Diabetes Awareness Article
By Lions Kathy Fuglee and Patti Sadowski
Update on Diabetes Research: Pathways to a Cure & Improving Care
Advancements in diabetes research continue to help identify what causes diabetes and its complications, as well as, more effective treatments and methods for initiating behavior change. Such advancements bring us closer to the day when diabetes can be prevented. Current research activities include…
Using the Virtual Realm to Prevent and Treat Type 1 Diabetes
The American Diabetes Association and Entelos, Inc. have developed two research tools to help scientists understand the onset of type 1 diabetes – how it advances as well as responds to different treatments. The Type 1 Diabetes PhysioLab® is a computer simulated model that utilizes and extrapolates data from birth until type 1 diabetes develops in virtual non-obese mice. Thousands of research studies are conducted with data which is then translated and applied to humans using the Type 1 Diabetes PhysioLab® simulation process. Another tool called Realab was added to provide researchers with the opportunity to conduct simulated experiments to study different treatments, dosing regimens, drug targets and biological functions. Results are available within 24 hours.
Identifying the T-Cell Problem
Type 1 diabetes is an autoimmune disorder in which the body’s immune system (primarily T-cells) attack its own insulin producing cells. The human body is stocked with a variety of T-cells which take specific actions against different infections. Some T-cells mistake cells in the pancreas for harmful invaders. Researchers at the Benaroya Research Institute in Seattle are conducting studies to identify and study the behavior of problematic T-cells. The goal is to identify a test that will predict which T-cells are starting to malfunction long before diabetes develops and then treat appropriately.
Immunotherapy for Type 1 Diabetes
Re-educating the immune system to treat type 1 diabetes is an exploding field of research that could lead to significant breakthroughs. Several avenues are being pursued to help re-educate the body to tolerate instead of destroy its insulin producing cells. Studies include hematopoietic stem cell transplantation from bone marrow or pre-treated blood, infusion of immune cells and T-cell regulation using drug therapy. Hematopoietic stem cell transplantation increases beta cell (insulin) function and generates new T cells that are self tolerant while eliminating destructive T-cells. Infusing cells with a cocktail therapy of regulatory T-cells and mild immunosuppressive or other cell therapy have shown promise in helping sustain the body’s own insulin production for longer periods of time after diagnosis. Several drug studies are taking place to create antibodies that block the interleukin-2 receptor to prevent the destructive T-cells from being activated.
New Genes Identified Predicting Type 2 Diabetes
A recent study identified six additional genes that predispose people for developing type 2 diabetes. The finding extends the total number of genes linked to type 2 diabetes to 16. Researchers in over 40 centers analyzed the genetic data of more than 70,000 people. They believe the six genes are involved in regulating the number of insulin-producing cells in the pancreas. Individuals who inherit such genes are at two to three times at higher risk for developing diabetes than the average person. The six genes include CDC123-CAMK1D, JAZF1, TSPAN8-LGR5, THADA, ADAMTS9 and NOTCH2. Identification of the new genes help researchers identify the biological mechanisms that impact insulin production and glucose levels. Such knowledge can be used to identify new approaches for treating and preventing type 2 diabetes.

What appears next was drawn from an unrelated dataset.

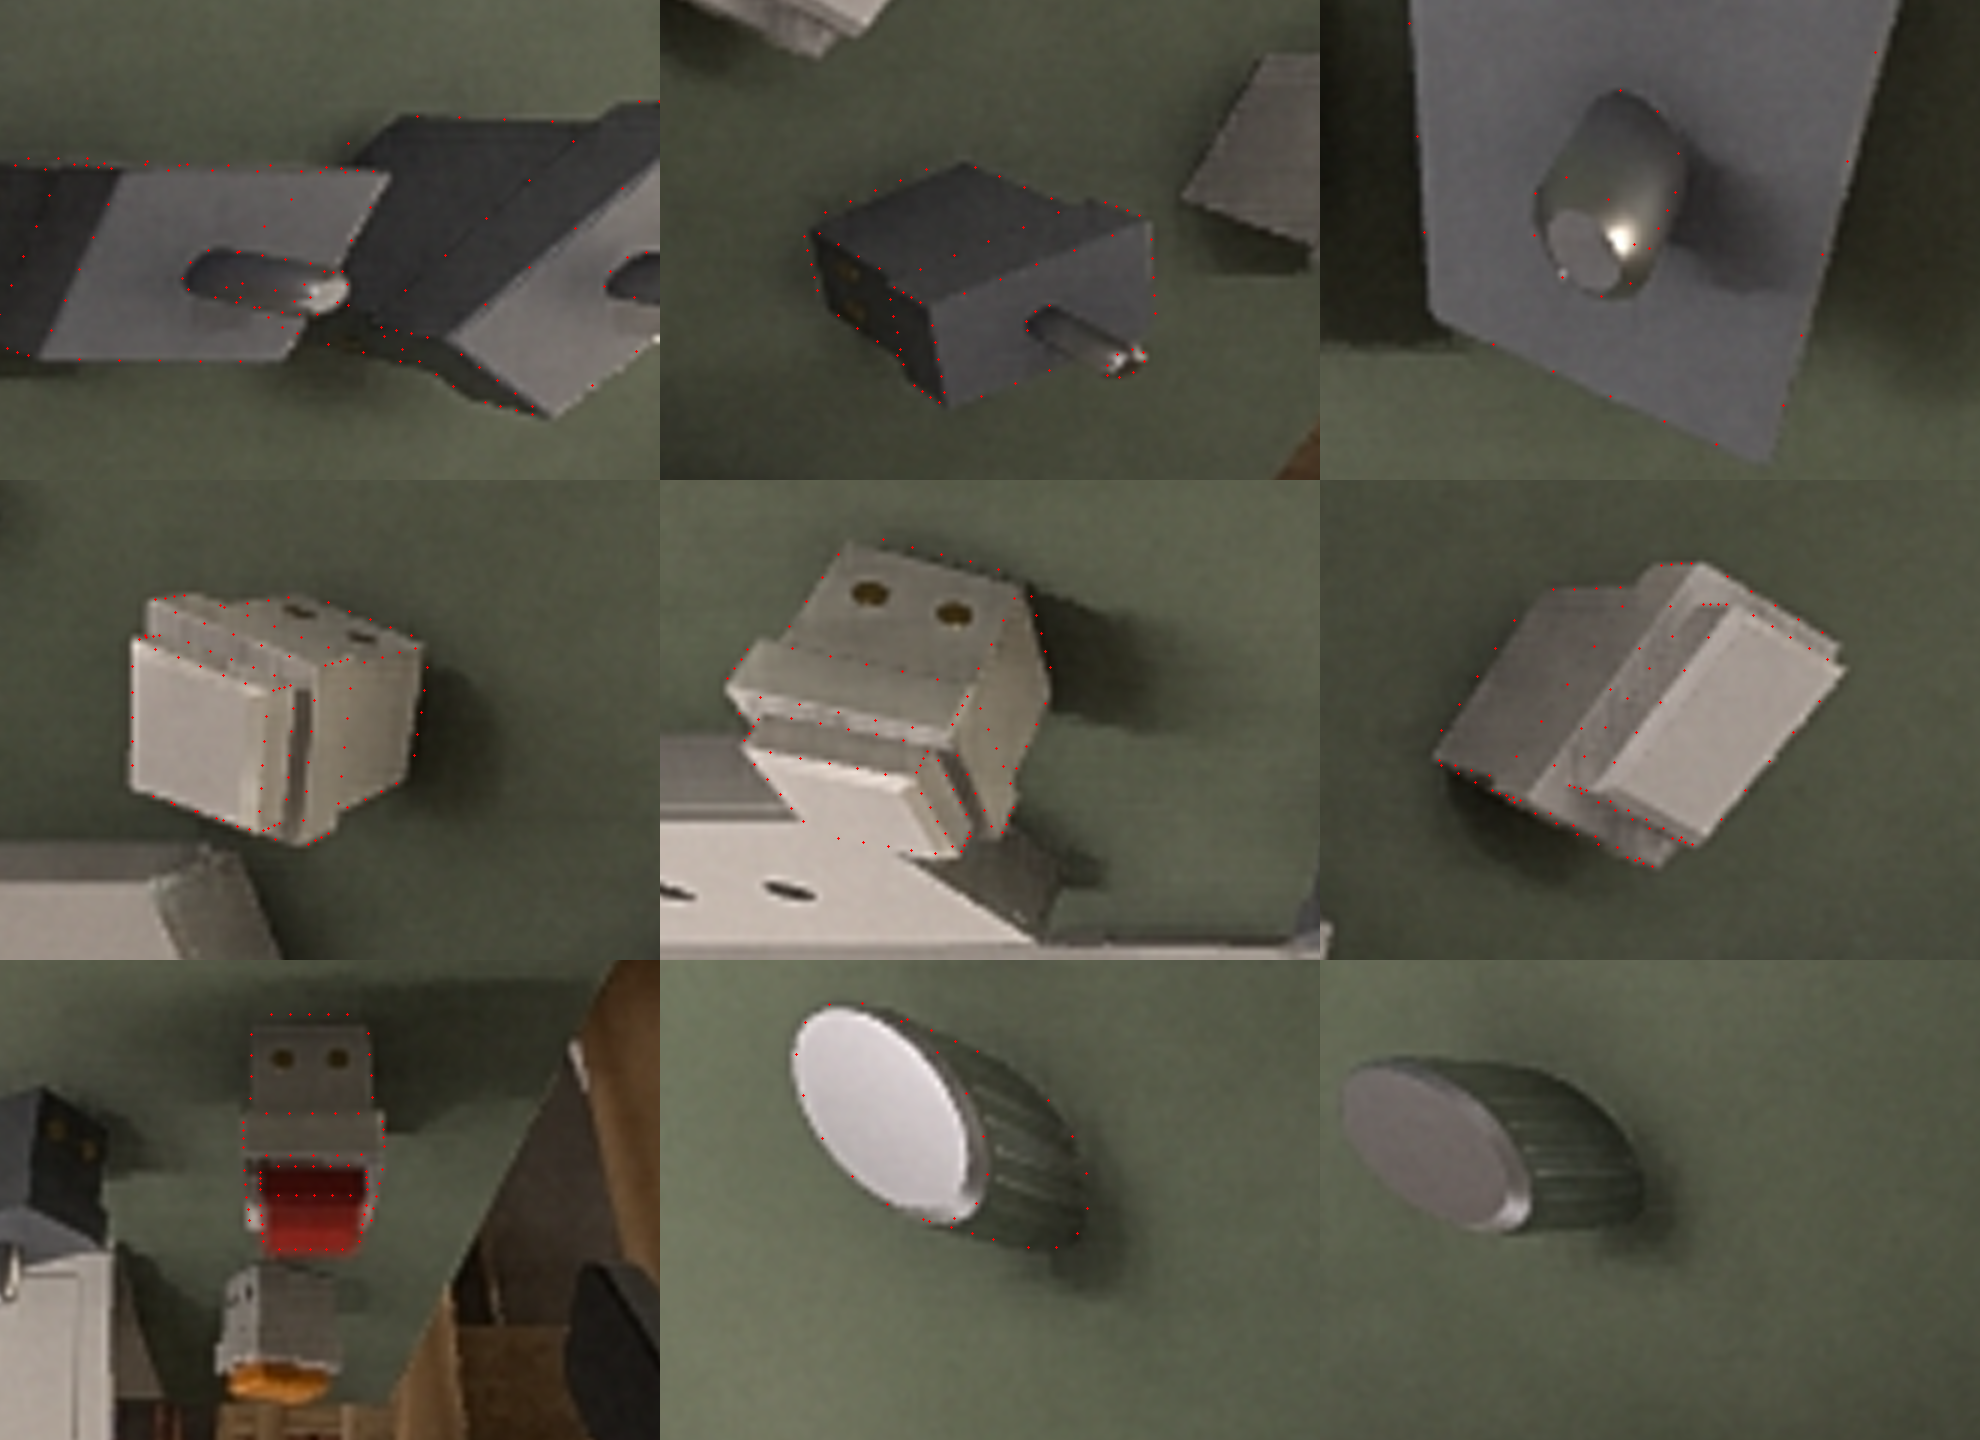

Non-invasive Imaging Technology & Insulin Resistance
Researchers at Yale University are using a biochemical imaging technique, magnetic resonance spectroscopy (MRS), to identify the role of insulin resistance in muscle tissue as a contributing factor in the development of heart disease among those with type 2 diabetes. Scans of the calf muscles and liver were compared between insulin-resistant individuals to young, lean, insulin sensitive individuals. Differences between the two groups occurred in how carbohydrates from food were stored. Insulin sensitive individuals stored the energy from carbohydrates as glucose in the liver and muscle. Individuals with insulin-resistance stored energy from carbohydrates as liver fat resulting in high levels of triglycerides and HDL (bad) cholesterol.
Such research activities are steps towards gaining a better understanding of the complexities that impact diabetes and its complications. For more information about research visit the American Diabetes Association’s website http://www.diabetes.org. Search the research database to find areas of interest as well as where and who is conducting research. The American Diabetes Association has invested over $400 million, funding over 4,000 research projects. Contributing to such research, LIONS Clubs International has awarded nearly $5 million to the Association to support research in diabetic retinopathy. Together, such efforts will someday produce a world without diabetes.